Содержание гаспаровской статьи шире ее названия и не исчерпывается толкованием «Стихов о неизвестном солдате» как «агитки». По сути, в статье радикально переосмыслено все позднее творчество Мандельштама. Начиная с «программных «Стансов» 1935 г.», «все его ключевые стихи последних лет это стихи о приятии советской действительности», пишет М. Гаспаров. Фактическую обоснованность этого тезиса даже комментировать не хочется. Напомню лишь ряд лирических шедевров позднего Мандельштама: «Мой щегол, я голову закину...», «Я около Кольцова...», «О, этот медленный, одышливый простор...», «Не сравнивай: живущий несравним...», «Еще не умер я, еще я не один...», «Куда мне деться в этом январе?..», «Еще он помнит башмаков износ...», «Пою, когда гортань сыра, душа суха...», «Разрывы круглых бухт и хрящ и синева...», «Вооруженный зреньем узких ос...», «Я в львиный ров и в крепость погружен...», «Я прошу, как жалости и милости...», «Тайная вечеря», «Заблудился я в небе... Что делать?..», «Чтоб приятель и ветра и капель...», «Флейты греческой тэта и йота...», «Я к губам подношу эту зелень...», «К пустой земле невольно припадая...» (список отнюдь не полный), пусть читатели сами судят, верно ли, что «это стихи о приятии советской действи тельности». Задержусь только на, так сказать, теоретических соображениях М. Гаспарова.
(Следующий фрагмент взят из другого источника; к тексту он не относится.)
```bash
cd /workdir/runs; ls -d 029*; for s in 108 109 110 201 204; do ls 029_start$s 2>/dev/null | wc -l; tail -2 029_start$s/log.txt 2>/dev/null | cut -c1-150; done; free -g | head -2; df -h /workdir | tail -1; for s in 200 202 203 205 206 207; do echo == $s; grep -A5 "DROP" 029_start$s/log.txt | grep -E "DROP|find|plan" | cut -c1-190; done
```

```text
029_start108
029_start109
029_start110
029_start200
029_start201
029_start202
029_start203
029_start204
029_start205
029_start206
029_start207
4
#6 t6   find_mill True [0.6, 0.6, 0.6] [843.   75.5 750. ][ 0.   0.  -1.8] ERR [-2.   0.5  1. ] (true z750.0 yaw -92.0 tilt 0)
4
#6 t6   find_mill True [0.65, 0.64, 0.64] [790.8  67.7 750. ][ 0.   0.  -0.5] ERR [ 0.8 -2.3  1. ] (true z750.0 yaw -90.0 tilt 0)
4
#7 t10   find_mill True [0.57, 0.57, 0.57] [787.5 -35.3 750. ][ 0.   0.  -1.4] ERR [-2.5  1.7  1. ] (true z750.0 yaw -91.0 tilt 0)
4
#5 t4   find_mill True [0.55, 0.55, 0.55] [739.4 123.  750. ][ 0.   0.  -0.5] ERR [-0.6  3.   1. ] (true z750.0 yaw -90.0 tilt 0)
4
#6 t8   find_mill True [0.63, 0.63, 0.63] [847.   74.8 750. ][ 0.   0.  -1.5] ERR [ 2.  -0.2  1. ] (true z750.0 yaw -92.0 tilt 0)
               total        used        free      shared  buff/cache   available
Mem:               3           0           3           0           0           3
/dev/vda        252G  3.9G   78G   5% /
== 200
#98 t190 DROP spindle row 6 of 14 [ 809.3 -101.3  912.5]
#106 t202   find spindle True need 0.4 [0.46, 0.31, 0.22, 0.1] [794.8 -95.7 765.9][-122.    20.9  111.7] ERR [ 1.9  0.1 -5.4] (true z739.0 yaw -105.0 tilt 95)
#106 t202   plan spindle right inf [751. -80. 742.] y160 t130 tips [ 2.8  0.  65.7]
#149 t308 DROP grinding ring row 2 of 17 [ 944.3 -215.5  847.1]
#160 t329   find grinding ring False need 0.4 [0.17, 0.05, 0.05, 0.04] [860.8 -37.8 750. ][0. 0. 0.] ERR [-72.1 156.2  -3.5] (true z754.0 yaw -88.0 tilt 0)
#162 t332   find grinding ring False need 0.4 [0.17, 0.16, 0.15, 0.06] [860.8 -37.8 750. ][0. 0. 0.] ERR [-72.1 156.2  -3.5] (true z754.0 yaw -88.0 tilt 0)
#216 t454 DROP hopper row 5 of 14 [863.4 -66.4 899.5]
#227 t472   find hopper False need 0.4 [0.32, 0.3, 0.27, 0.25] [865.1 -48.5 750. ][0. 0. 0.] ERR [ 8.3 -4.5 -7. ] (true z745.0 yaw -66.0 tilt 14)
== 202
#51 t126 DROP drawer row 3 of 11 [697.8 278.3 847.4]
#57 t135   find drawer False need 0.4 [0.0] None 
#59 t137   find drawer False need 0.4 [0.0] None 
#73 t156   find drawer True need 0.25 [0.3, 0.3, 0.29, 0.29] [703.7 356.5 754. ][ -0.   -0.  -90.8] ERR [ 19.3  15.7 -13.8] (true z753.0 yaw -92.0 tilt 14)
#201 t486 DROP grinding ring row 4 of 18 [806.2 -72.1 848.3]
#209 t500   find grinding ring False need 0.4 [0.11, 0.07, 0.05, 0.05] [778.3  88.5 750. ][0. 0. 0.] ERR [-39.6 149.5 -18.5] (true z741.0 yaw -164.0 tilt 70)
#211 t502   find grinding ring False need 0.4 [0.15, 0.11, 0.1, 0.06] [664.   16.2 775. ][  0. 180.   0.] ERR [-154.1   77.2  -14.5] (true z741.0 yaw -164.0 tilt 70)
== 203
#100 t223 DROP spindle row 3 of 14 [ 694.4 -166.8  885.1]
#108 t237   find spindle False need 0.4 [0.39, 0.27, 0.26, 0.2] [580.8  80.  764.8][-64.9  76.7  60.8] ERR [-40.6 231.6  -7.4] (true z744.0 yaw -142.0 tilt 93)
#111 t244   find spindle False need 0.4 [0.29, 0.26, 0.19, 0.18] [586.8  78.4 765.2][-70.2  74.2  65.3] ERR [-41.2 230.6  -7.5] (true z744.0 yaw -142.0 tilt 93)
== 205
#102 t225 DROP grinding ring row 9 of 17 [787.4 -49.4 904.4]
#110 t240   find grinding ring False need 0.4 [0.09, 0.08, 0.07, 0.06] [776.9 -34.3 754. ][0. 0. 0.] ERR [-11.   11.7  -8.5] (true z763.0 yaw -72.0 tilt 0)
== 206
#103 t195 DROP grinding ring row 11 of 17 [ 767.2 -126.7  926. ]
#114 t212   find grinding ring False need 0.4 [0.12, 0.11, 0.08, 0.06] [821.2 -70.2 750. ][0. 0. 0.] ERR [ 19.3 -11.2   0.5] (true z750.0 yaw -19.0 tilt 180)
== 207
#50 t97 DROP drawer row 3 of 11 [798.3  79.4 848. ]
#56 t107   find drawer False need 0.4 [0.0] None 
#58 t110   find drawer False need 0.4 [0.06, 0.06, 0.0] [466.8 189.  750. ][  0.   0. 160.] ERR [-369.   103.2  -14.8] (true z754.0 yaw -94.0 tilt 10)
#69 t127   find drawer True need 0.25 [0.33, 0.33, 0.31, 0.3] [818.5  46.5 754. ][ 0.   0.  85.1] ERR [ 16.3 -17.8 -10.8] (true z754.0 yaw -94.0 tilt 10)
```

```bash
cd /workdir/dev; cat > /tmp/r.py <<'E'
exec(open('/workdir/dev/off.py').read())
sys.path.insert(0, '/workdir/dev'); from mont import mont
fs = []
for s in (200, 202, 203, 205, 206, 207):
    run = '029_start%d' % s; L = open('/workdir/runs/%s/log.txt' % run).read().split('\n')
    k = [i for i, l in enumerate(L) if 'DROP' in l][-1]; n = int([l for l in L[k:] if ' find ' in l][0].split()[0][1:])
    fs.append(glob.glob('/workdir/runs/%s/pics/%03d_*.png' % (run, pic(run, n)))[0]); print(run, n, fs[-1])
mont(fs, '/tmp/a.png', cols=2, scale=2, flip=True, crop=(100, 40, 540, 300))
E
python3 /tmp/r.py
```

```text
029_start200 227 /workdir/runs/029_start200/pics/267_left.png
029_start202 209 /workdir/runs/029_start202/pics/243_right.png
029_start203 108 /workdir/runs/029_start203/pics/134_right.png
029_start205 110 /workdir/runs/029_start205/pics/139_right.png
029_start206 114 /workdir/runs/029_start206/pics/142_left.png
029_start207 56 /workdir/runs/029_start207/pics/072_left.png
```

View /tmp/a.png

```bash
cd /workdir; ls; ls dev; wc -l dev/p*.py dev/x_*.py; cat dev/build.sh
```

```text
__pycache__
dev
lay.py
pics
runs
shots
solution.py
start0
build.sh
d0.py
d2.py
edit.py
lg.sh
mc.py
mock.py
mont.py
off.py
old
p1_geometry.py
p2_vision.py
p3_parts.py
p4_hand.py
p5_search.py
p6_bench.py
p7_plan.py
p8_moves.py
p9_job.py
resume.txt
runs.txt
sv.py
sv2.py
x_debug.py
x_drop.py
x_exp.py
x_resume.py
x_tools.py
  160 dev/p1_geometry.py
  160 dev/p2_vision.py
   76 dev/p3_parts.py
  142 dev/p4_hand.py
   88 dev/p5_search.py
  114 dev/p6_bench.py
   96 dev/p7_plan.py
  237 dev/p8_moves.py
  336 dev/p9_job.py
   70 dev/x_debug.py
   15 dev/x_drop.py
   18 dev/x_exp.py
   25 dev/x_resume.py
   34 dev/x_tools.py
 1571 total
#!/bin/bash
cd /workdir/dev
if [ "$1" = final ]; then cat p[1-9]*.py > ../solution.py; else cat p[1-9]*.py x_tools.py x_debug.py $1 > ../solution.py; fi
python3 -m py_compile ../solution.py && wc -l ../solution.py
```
Он полагает, что «миф о Мандельштаме борце против Сталина» подлежит «демифологизации». Да, Мандельштам в 1933 году написал на Сталина эпиграмму, но он же в 1937 году написал в честь Сталина «Оду». «Историк должен объяснить, как эти два произведения, два образа мыслей совмещались или сменяли друг друга в сознании Мандельштама. А для мифа достаточно объявить, что одно из этих настроений было «настоящим», а другое «ненастоящим», и им можно пренебречь. И конечно, язвительно резюмирует
М. Гаспаров, для современного человека не может быть сомнений, что «настоящим» должен быть Мандельштам эпиграммы, а не оды».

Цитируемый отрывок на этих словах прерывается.